Sendedatum: 21.03.2011 22:30 Uhr

Probenbesuch bei Thomas Hengelbrock

von Sylvie Kürsten

Schauen Sie, und diese Klangfontaine, die muss, die kann ein bisschen mehr aufsprudeln in den Geigen.

Thomas Hengelbrock © Marco Borggreve Foto: Marco Borggreve
Thomas Hengelbrock: der neue Chefdirigent.

Nicht nur Fontänen, nein, ganze Vulkane lässt Thomas Hengelbrock mit dem NDR Sinfonieorchester ausbrechen. Energisch und konsequent fasst der Dreiundfünfzigjährige selbst die romantischen Werke von Mendelssohn an. "Als Dirigent kommen Sie automatisch mit einer eigenen Handschrift, ganz klar. Sonst wären Sie auch nicht als Chefdirigent eingeladen, wenn Sie keine eigene Meinung zu den Dingen haben, dann können Sie das mit dem Dirigieren auch gleich lassen."

Der neue Chefdirigent ist ein Teamplayer

Die gesundeste Verbindung ist einfach eine gute Melange. Das Orchester muss sich wohlfühlen beim Spielen, das heißt ich darf das Orchester auch nicht von der eigenen Spieltradition abschneiden. Auf der anderen Seite fühlt sich ein Orchester auch dann wohl, wenn es vor Herausforderungen steht, die sie auch fordern.

Die Handschrift von Hengelbrock ist im wahrsten Sinne des Wortes unverkennbar. Mit seinen Händen macht er die Musik greifbar, er würzt sie wie ein Koch, befeuert sie wie ein Feldherr, streichelt sie wie ein Liebhaber, als Musiker muss man einfach an seinen Händen hängen - und manchmal auch an seinen Lippen. Hengelbrock weiß, was er will. Doch ein Alleingang - undenkbar. Er sieht sich als primus inter pares, als "Erster unter Gleichen".

Hengelbrock selbst liebt andere Herausforderungen: In seiner Freizeit erobert der gebürtige Wilhelmshavener die Meere. Und auch als Dirigent ist ihm keine musikalische Welt fremd - ein Kurs, den er auch beim NDR beibehalten wird.
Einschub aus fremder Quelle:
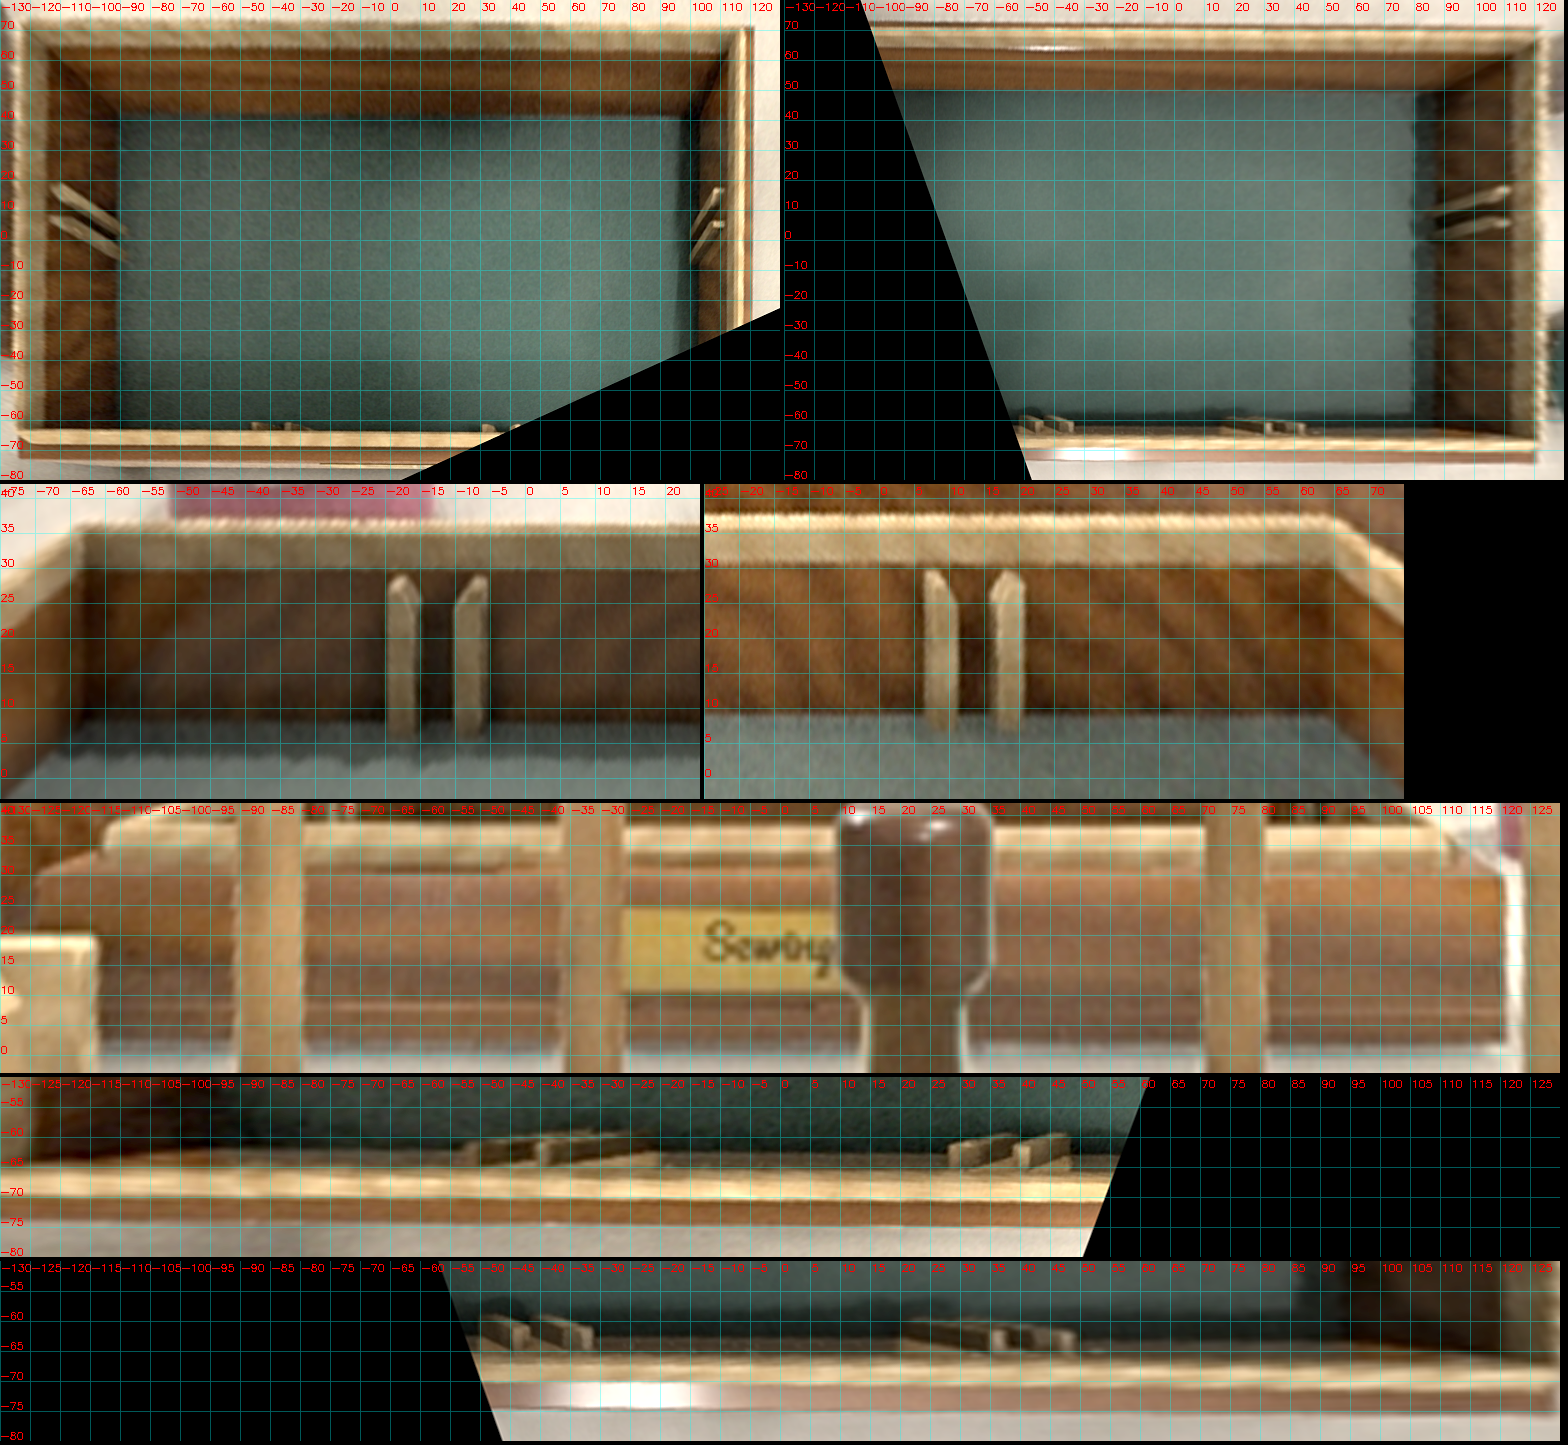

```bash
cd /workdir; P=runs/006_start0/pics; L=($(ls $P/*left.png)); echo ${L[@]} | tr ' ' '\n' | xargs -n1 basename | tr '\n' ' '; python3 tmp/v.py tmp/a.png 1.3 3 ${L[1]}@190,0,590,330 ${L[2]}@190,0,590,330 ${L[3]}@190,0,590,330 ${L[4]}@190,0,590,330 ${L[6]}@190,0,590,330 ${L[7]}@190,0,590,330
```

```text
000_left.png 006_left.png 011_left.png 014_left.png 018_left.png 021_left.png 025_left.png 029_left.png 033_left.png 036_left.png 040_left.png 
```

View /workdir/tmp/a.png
Dirigieren mittels Geigergesten

Begonnen hat Hengelbrocks Karriere vor knapp dreißig Jahren als Geiger. Und so lässt sich verstehen, warum er auch heute noch ein Orchester von der Geige aus denkt und lenkt. Und warum er seine Klangvorstellungen oft mit Geigergesten vermittelt.

Warum Hengelbrock aber Dirigent geworden ist? Nun, der ehemalige Handballer ist ein Teamplayer. Andere Musiker mitreißen, das ist sein Traum. Und den hat er sich spätestens mit seinem Balthasar Neumann Ensemble erfüllt, mit dem er seit zwanzig Jahren Pionierarbeit für die Alte Musik leistet.

"Wir sind den Komponisten verpflichtet, deren Werke wir aufführen. Dann haben wir die Verpflichtung, uns mit dem Komponisten und auf sein Denken, Fühlen, Arbeiten auseinanderzusetzen. Um nichts  anderes geht es." Das gilt für Bach genauso wie für Bartok ... und auch für Rossini. Seit gut zehn Jahren macht Hengelbrock auch noch in Oper und in Regie. Wer 400 Jahre Musikgeschichte vermitteln will, der muss eben auch diese Sparte beherrschen. "In der Oper  müssen Sie begleiten, Sie müssen schnell und spontan reagieren können, Sie müssen sehr schnell neue dynamische Verhältnisse herstellen können. Und das sind ja alles Dinge, die man als Sinfonieorchester durchaus im Repertoire haben sollte."

Hengelbrock: ehrgeizig und vielseitig

Und so kommt es, dass Hengelbrock auch in den Sinfonien von Mendelssohn die große opernhafte Geste sucht. Bei aller Emotionalität - das geschieht stets auf musikwissenschaftlichem Fundament. Ein vielseitiger Dirigent, der sich mit dem NDR Sinfonieorchester einiges vorgenommen hat. "Ich bin dieser alten Renaissance-Idee doch sehr verhaftet, dass der Mensch doch ein Baumeister ist, dass er das Leben zur Verfügung gestellt bekommt, um damit auch etwas zu schaffen. Und von daher sehe ich auch schon, dass das etwas ist, was wir zusammen erschaffen, das wir zusammen bauen in künstlerischer und in menschlicher Hinsicht."